Having written all these: DKNY still exists. In this sense, we can say that the existence of Primark and the counterfeit PKNY does not threat the __existence__ of DKNY. There are still consumers who are willing to pay for the x, y, z values that Primark and counterfeit can’t provide. On one hand, the market is segmented into high-end and sloppy fashion and therefore both DKNY and Primark can peacefully co-exist.

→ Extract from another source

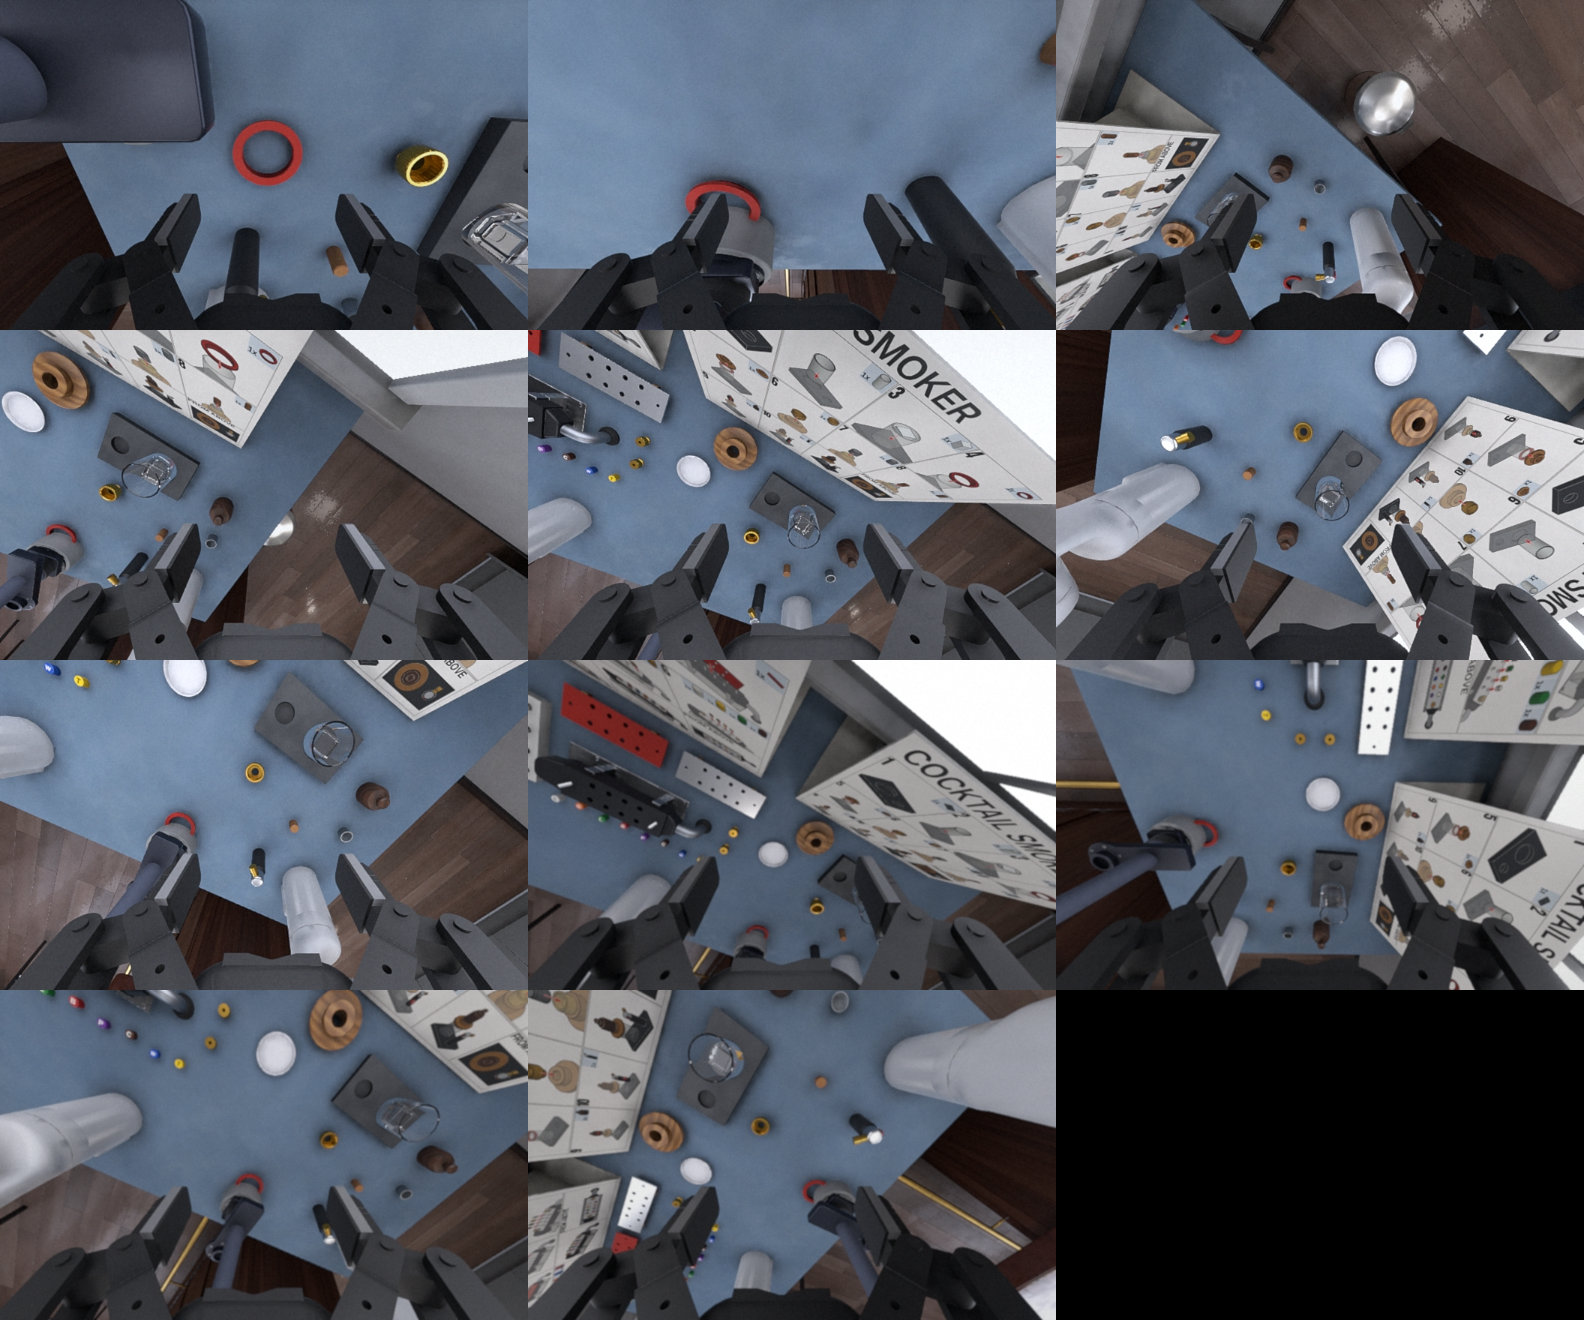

On another hand, the highly lucrative counterfeit threats the financial interest of DKNY. Selling of counterfeit is illegal.

And interestingly, these are also the two paths we can take. The first path is to segment the market into human service and AI service. Luddites can choose human service as a high-end service. The second path is to treat AI services like counterfeit because they are against our financial interest. We should outlaw those AI service providers so that we can still work gainfully, pay for our student loan and mortgage till 60 years old and then die. Or, we should tax those AI service providers heavily and use those money to provide universal basic income to all of us.

If AI does replace my job, I don’t mind working for AI. For example, working in a Uranium power-plant to generate nuclear energy for its consumption (or even generate bioelectric, akin Matrix) or the extremely low-end job like debug the Linux kernel manually, the software that all AI agents probably run on.